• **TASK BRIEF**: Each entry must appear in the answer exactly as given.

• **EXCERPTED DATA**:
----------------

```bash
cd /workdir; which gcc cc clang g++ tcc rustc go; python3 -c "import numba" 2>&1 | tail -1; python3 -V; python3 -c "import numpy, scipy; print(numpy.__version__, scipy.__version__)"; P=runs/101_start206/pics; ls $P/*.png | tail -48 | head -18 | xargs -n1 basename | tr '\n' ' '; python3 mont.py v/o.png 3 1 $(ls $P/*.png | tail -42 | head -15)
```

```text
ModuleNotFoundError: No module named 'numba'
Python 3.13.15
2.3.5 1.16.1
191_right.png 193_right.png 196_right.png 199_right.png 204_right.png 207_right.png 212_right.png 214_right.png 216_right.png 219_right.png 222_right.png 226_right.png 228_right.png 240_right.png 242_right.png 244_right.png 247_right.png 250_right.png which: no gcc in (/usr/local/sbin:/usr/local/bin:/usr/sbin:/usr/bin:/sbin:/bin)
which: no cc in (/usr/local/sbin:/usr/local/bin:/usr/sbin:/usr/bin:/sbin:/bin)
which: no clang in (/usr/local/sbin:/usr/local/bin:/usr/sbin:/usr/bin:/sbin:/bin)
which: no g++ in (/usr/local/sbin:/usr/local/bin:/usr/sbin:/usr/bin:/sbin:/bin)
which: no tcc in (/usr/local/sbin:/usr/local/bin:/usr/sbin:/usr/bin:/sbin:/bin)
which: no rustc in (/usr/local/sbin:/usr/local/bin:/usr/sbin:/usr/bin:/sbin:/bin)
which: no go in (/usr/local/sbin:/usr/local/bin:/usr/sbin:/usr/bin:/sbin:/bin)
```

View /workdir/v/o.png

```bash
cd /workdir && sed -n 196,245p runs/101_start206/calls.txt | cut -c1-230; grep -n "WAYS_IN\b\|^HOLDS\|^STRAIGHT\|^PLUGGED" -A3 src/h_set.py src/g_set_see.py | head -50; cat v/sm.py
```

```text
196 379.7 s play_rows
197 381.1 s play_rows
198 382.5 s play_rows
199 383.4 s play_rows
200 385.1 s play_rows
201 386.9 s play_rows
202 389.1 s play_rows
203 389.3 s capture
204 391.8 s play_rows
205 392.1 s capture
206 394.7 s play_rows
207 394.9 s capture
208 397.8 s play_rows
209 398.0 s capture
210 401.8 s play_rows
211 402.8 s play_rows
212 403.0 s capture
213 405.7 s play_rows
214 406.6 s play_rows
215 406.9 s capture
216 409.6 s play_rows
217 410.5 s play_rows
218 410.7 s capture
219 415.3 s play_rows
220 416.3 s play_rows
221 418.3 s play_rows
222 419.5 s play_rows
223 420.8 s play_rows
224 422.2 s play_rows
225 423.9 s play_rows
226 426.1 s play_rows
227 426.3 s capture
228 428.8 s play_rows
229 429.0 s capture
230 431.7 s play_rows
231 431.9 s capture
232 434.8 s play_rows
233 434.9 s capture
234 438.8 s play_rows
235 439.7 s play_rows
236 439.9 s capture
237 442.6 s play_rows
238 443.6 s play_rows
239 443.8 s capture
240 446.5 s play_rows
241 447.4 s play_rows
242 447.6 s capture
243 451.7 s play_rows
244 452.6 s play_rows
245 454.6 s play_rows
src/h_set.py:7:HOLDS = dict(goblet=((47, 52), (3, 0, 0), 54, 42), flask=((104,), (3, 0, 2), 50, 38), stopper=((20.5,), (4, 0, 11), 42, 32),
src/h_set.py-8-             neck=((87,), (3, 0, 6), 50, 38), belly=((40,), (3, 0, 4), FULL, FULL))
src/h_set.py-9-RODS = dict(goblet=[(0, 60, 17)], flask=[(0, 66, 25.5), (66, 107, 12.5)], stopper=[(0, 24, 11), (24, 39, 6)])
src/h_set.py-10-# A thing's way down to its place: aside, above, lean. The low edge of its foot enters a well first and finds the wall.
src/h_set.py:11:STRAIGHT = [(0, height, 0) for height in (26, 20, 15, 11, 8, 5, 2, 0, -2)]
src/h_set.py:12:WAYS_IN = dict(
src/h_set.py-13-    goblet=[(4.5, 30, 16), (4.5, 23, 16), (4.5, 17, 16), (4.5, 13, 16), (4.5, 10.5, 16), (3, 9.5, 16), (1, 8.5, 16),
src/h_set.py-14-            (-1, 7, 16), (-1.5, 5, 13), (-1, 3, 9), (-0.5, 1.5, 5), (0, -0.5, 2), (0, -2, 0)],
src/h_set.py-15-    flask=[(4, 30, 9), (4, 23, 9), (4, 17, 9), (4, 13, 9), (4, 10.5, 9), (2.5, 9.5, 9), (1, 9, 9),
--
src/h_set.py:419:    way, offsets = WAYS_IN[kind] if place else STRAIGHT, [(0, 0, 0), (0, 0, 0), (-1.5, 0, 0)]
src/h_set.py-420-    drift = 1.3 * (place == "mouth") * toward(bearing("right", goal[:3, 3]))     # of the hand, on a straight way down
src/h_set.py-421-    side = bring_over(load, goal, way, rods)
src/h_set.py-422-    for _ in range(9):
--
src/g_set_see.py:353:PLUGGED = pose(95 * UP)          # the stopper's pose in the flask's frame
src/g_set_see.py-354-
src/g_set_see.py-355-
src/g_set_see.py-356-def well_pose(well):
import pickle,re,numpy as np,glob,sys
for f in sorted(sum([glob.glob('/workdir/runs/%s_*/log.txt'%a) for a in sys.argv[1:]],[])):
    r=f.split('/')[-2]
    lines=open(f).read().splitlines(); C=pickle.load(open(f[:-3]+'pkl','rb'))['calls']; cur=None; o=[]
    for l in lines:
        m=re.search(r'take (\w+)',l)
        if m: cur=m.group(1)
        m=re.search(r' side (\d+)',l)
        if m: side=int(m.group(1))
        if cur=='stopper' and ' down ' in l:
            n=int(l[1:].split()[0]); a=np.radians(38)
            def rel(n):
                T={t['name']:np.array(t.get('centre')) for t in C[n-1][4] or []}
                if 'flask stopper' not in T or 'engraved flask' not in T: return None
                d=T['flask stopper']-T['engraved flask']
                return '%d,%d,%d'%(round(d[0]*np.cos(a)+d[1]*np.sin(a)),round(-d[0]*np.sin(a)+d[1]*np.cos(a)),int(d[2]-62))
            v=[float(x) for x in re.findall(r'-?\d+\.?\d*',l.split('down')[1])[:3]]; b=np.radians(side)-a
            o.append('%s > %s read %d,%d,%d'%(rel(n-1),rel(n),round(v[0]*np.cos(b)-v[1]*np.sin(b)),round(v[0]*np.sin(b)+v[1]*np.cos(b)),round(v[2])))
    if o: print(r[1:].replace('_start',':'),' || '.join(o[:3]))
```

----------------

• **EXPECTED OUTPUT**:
```bash
cd /workdir; which gcc cc clang g++ tcc rustc go; python3 -c "import numba" 2>&1 | tail -1; python3 -V; python3 -c "import numpy, scipy; print(numpy.__version__, scipy.__version__)"; P=runs/101_start206/pics; ls $P/*.png | tail -48 | head -18 | xargs -n1 basename | tr '\n' ' '; python3 mont.py v/o.png 3 1 $(ls $P/*.png | tail -42 | head -15)
```

```text
ModuleNotFoundError: No module named 'numba'
Python 3.13.15
2.3.5 1.16.1
191_right.png 193_right.png 196_right.png 199_right.png 204_right.png 207_right.png 212_right.png 214_right.png 216_right.png 219_right.png 222_right.png 226_right.png 228_right.png 240_right.png 242_right.png 244_right.png 247_right.png 250_right.png which: no gcc in (/usr/local/sbin:/usr/local/bin:/usr/sbin:/usr/bin:/sbin:/bin)
which: no cc in (/usr/local/sbin:/usr/local/bin:/usr/sbin:/usr/bin:/sbin:/bin)
which: no clang in (/usr/local/sbin:/usr/local/bin:/usr/sbin:/usr/bin:/sbin:/bin)
which: no g++ in (/usr/local/sbin:/usr/local/bin:/usr/sbin:/usr/bin:/sbin:/bin)
which: no tcc in (/usr/local/sbin:/usr/local/bin:/usr/sbin:/usr/bin:/sbin:/bin)
which: no rustc in (/usr/local/sbin:/usr/local/bin:/usr/sbin:/usr/bin:/sbin:/bin)
which: no go in (/usr/local/sbin:/usr/local/bin:/usr/sbin:/usr/bin:/sbin:/bin)
```

View /workdir/v/o.png

```bash
cd /workdir && sed -n 196,245p runs/101_start206/calls.txt | cut -c1-230; grep -n "WAYS_IN\b\|^HOLDS\|^STRAIGHT\|^PLUGGED" -A3 src/h_set.py src/g_set_see.py | head -50; cat v/sm.py
```

```text
196 379.7 s play_rows
197 381.1 s play_rows
198 382.5 s play_rows
199 383.4 s play_rows
200 385.1 s play_rows
201 386.9 s play_rows
202 389.1 s play_rows
203 389.3 s capture
204 391.8 s play_rows
205 392.1 s capture
206 394.7 s play_rows
207 394.9 s capture
208 397.8 s play_rows
209 398.0 s capture
210 401.8 s play_rows
211 402.8 s play_rows
212 403.0 s capture
213 405.7 s play_rows
214 406.6 s play_rows
215 406.9 s capture
216 409.6 s play_rows
217 410.5 s play_rows
218 410.7 s capture
219 415.3 s play_rows
220 416.3 s play_rows
221 418.3 s play_rows
222 419.5 s play_rows
223 420.8 s play_rows
224 422.2 s play_rows
225 423.9 s play_rows
226 426.1 s play_rows
227 426.3 s capture
228 428.8 s play_rows
229 429.0 s capture
230 431.7 s play_rows
231 431.9 s capture
232 434.8 s play_rows
233 434.9 s capture
234 438.8 s play_rows
235 439.7 s play_rows
236 439.9 s capture
237 442.6 s play_rows
238 443.6 s play_rows
239 443.8 s capture
240 446.5 s play_rows
241 447.4 s play_rows
242 447.6 s capture
243 451.7 s play_rows
244 452.6 s play_rows
245 454.6 s play_rows
src/h_set.py:7:HOLDS = dict(goblet=((47, 52), (3, 0, 0), 54, 42), flask=((104,), (3, 0, 2), 50, 38), stopper=((20.5,), (4, 0, 11), 42, 32),
src/h_set.py-8-             neck=((87,), (3, 0, 6), 50, 38), belly=((40,), (3, 0, 4), FULL, FULL))
src/h_set.py-9-RODS = dict(goblet=[(0, 60, 17)], flask=[(0, 66, 25.5), (66, 107, 12.5)], stopper=[(0, 24, 11), (24, 39, 6)])
src/h_set.py-10-# A thing's way down to its place: aside, above, lean. The low edge of its foot enters a well first and finds the wall.
src/h_set.py:11:STRAIGHT = [(0, height, 0) for height in (26, 20, 15, 11, 8, 5, 2, 0, -2)]
src/h_set.py:12:WAYS_IN = dict(
src/h_set.py-13-    goblet=[(4.5, 30, 16), (4.5, 23, 16), (4.5, 17, 16), (4.5, 13, 16), (4.5, 10.5, 16), (3, 9.5, 16), (1, 8.5, 16),
src/h_set.py-14-            (-1, 7, 16), (-1.5, 5, 13), (-1, 3, 9), (-0.5, 1.5, 5), (0, -0.5, 2), (0, -2, 0)],
src/h_set.py-15-    flask=[(4, 30, 9), (4, 23, 9), (4, 17, 9), (4, 13, 9), (4, 10.5, 9), (2.5, 9.5, 9), (1, 9, 9),
--
src/h_set.py:419:    way, offsets = WAYS_IN[kind] if place else STRAIGHT, [(0, 0, 0), (0, 0, 0), (-1.5, 0, 0)]
src/h_set.py-420-    drift = 1.3 * (place == "mouth") * toward(bearing("right", goal[:3, 3]))     # of the hand, on a straight way down
src/h_set.py-421-    side = bring_over(load, goal, way, rods)
src/h_set.py-422-    for _ in range(9):
--
src/g_set_see.py:353:PLUGGED = pose(95 * UP)          # the stopper's pose in the flask's frame
src/g_set_see.py-354-
src/g_set_see.py-355-
src/g_set_see.py-356-def well_pose(well):
import pickle,re,numpy as np,glob,sys
for f in sorted(sum([glob.glob('/workdir/runs/%s_*/log.txt'%a) for a in sys.argv[1:]],[])):
    r=f.split('/')[-2]
    lines=open(f).read().splitlines(); C=pickle.load(open(f[:-3]+'pkl','rb'))['calls']; cur=None; o=[]
    for l in lines:
        m=re.search(r'take (\w+)',l)
        if m: cur=m.group(1)
        m=re.search(r' side (\d+)',l)
        if m: side=int(m.group(1))
        if cur=='stopper' and ' down ' in l:
            n=int(l[1:].split()[0]); a=np.radians(38)
            def rel(n):
                T={t['name']:np.array(t.get('centre')) for t in C[n-1][4] or []}
                if 'flask stopper' not in T or 'engraved flask' not in T: return None
                d=T['flask stopper']-T['engraved flask']
                return '%d,%d,%d'%(round(d[0]*np.cos(a)+d[1]*np.sin(a)),round(-d[0]*np.sin(a)+d[1]*np.cos(a)),int(d[2]-62))
            v=[float(x) for x in re.findall(r'-?\d+\.?\d*',l.split('down')[1])[:3]]; b=np.radians(side)-a
            o.append('%s > %s read %d,%d,%d'%(rel(n-1),rel(n),round(v[0]*np.cos(b)-v[1]*np.sin(b)),round(v[0]*np.sin(b)+v[1]*np.cos(b)),round(v[2])))
    if o: print(r[1:].replace('_start',':'),' || '.join(o[:3]))
```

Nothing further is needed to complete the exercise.